Bickering Continues About NVIDIA Using DMA-BUF

Written by Michael Larabel in Nouveau on 18 October 2012 at 12:02 PM EDT. 328 Comments
NOUVEAU
The fight continues about not changing the Linux kernel symbols for DMA-BUF so that NVIDIA can support NVIDIA Optimus Technology within their proprietary graphics driver.

NVIDIA is wanting to support DMA-BUF with their driver so that buffers can be shared between its driver and the other open-source (and potentially other closed-source) graphics drivers in multi-GPU systems, such as the notorious notebooks sporting both NVIDIA discrete graphics and Intel integrated graphics. NVIDIA has been after using DMA-BUF for a number of months but currently the symbols for it are exported as being GPL-only so their non-GPL driver can't access them.
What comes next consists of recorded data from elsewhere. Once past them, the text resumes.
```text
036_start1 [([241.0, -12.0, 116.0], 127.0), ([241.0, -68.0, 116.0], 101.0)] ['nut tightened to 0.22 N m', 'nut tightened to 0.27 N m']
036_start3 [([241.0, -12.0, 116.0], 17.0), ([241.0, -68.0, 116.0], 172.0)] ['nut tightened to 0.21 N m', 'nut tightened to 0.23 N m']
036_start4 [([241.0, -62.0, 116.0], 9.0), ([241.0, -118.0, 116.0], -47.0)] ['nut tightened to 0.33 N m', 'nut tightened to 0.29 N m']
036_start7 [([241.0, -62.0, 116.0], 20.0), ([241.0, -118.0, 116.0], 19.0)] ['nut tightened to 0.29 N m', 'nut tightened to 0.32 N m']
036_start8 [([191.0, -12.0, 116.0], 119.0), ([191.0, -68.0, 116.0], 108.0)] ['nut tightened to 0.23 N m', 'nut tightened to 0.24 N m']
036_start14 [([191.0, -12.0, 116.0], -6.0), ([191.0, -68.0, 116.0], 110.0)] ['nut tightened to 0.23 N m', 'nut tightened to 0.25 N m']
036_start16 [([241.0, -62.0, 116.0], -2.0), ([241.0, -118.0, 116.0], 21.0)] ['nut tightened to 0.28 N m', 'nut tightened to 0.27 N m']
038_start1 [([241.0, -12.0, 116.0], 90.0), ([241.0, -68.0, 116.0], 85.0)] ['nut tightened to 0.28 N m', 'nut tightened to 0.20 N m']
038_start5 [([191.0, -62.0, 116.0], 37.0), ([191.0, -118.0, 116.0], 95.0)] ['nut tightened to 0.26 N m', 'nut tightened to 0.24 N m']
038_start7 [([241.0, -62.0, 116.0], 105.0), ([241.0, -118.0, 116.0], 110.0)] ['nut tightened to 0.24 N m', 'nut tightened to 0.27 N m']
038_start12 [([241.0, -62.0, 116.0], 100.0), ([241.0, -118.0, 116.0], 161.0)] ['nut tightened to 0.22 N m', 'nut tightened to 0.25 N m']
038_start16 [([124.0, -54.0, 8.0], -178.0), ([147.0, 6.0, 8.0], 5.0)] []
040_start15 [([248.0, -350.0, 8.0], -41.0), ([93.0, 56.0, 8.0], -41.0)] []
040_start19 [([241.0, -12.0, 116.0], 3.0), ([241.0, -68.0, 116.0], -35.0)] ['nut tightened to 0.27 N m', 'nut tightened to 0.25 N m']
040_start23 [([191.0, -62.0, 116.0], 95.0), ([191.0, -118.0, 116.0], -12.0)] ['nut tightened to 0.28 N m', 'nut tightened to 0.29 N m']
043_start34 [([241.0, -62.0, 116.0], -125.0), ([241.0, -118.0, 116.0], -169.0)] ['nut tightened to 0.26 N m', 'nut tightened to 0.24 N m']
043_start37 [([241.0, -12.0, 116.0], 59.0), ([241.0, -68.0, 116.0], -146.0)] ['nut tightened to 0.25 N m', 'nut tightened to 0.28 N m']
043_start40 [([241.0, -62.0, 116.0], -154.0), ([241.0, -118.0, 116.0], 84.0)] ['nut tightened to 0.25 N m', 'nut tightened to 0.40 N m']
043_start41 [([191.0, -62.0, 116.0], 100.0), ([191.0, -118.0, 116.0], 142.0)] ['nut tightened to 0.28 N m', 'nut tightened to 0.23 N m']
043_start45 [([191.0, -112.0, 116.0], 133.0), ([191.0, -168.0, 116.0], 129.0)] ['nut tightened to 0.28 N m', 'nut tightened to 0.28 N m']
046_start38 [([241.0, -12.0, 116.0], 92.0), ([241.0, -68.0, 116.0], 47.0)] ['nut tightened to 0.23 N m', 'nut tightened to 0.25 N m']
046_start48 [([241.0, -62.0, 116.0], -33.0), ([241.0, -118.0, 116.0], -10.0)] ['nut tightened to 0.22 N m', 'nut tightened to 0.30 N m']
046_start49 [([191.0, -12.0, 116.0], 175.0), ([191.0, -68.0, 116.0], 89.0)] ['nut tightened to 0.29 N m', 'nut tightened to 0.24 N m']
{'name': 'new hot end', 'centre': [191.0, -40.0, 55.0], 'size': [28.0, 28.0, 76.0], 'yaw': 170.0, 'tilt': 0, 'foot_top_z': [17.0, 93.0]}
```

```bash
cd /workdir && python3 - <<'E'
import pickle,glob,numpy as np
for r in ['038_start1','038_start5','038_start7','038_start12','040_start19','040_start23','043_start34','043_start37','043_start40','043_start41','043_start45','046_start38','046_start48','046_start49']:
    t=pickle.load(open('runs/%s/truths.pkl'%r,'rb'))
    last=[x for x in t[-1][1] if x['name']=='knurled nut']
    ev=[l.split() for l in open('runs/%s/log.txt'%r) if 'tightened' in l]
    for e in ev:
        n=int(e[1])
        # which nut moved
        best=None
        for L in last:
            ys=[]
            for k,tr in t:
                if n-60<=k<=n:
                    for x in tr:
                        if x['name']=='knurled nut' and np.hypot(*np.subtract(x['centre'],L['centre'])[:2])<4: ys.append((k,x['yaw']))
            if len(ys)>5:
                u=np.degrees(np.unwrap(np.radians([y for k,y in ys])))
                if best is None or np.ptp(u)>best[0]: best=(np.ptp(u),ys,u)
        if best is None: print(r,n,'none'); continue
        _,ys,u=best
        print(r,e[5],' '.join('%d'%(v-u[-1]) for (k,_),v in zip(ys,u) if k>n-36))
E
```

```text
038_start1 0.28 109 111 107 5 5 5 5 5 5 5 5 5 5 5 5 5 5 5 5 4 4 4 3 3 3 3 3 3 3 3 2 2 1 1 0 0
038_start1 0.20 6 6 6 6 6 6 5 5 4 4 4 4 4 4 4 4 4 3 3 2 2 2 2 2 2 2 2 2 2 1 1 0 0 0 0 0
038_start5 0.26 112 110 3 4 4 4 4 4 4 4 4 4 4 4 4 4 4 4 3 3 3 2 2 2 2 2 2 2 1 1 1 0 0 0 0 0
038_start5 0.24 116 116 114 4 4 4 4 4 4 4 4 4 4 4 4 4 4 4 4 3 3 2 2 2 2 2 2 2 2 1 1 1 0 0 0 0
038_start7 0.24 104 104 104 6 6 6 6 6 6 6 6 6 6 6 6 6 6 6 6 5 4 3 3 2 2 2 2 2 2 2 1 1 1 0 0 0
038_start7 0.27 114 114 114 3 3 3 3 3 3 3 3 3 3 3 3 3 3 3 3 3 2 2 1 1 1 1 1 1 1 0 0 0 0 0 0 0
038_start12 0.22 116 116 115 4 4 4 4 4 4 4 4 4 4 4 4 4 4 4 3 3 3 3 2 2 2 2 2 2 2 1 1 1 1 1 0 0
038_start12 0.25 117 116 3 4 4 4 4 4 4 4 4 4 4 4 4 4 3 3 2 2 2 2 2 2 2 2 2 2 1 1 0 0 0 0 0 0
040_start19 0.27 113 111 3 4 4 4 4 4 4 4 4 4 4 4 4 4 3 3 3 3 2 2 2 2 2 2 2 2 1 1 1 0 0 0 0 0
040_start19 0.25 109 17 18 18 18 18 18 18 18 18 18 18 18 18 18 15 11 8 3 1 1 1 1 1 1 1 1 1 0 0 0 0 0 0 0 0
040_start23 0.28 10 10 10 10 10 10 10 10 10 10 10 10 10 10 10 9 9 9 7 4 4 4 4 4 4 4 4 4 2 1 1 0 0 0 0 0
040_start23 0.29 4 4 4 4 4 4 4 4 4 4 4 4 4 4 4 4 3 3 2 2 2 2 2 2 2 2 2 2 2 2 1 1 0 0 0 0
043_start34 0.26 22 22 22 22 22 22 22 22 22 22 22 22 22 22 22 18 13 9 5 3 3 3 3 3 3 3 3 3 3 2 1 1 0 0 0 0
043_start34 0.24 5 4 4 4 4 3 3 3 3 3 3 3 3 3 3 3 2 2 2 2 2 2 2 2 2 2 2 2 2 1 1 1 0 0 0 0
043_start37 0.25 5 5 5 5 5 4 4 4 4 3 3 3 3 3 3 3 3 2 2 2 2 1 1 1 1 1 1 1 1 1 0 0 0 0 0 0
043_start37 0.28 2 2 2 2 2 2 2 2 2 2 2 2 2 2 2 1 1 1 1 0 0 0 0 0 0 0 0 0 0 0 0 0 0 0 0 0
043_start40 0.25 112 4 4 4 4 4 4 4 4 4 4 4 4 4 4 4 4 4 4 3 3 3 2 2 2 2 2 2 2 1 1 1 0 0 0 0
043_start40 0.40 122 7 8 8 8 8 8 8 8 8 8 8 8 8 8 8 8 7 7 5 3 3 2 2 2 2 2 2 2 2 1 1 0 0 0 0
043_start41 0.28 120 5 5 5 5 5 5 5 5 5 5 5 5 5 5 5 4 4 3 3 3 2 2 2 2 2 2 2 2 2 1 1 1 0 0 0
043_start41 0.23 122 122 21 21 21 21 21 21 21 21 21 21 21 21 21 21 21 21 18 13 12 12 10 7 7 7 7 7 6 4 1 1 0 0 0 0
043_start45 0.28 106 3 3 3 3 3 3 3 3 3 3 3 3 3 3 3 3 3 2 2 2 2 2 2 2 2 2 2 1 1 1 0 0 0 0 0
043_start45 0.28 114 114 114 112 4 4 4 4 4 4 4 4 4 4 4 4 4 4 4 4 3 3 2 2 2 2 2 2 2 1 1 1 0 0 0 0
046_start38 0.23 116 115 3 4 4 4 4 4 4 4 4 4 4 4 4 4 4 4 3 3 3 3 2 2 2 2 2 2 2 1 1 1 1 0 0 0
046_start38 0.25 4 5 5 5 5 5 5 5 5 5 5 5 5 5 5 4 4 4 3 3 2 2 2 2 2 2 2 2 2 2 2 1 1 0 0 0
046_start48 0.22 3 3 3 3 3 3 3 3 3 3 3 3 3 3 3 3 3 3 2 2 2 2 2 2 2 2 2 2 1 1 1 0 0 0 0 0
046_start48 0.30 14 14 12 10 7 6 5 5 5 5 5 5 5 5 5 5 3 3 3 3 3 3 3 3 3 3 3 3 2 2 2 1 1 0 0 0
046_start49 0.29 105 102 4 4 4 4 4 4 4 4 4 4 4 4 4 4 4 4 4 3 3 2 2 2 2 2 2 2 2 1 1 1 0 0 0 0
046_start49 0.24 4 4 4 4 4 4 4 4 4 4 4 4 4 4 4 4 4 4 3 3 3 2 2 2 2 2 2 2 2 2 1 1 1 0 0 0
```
NVIDIA has kindly requested multiple times so that it can share the buffers with this kernel infrastructure, but the change hasn't happened. NVIDIA isn't looking to steal a bunch of kernel code and pump it into their binary blob, they are just looking to use this unified infrastructure for passing buffers between drivers in a standardized way. ARM SoC vendors with proprietary drivers would also like to leverage DMA-BUF between their binary drivers too.

The main critic of changing the DMA-BUF symbols to not be exported as GPL-only is Alan Cox. Alan has been very vocal about rejecting the NVIDIA-requested change as he doesn't want NVIDIA's binary -- but widely-used -- graphics driver to support the DMA-BUF infrastructure. NVIDIA is now trying to properly support Optimus, but they're being blocked by Alan Cox and others.

Cox sees his rights being violated if DMA-BUF is not GPL-only even though this is kernel infrastructure code and is in the name of improving driver interoperability. Even David Airlie and other open-source graphics drivers are in support of this change. "I'd rather let the users have some hope of a sane architecture, instead of nvidia having to replace even more userspace code and kernel code with their own insane shit."

Without this, NVIDIA will be forced to reinvent the wheel and come up with their own infrastructure that might not work with the other open-source DRM drivers or just abandon their Optimus support plans. NVIDIA isn't going to simply open-source their driver and they need a way to share buffers/data with the other drivers.

Telling Linux desktop users to use Nouveau instead of the NVIDIA blob also isn't a legitimate option. The Nouveau driver is much slower than the binary driver, doesn't even have proper re-clocking support right now, the power management situation is a mess, the highest GL compliance reached right now is OpenGL 3.0, and many other features are lacking.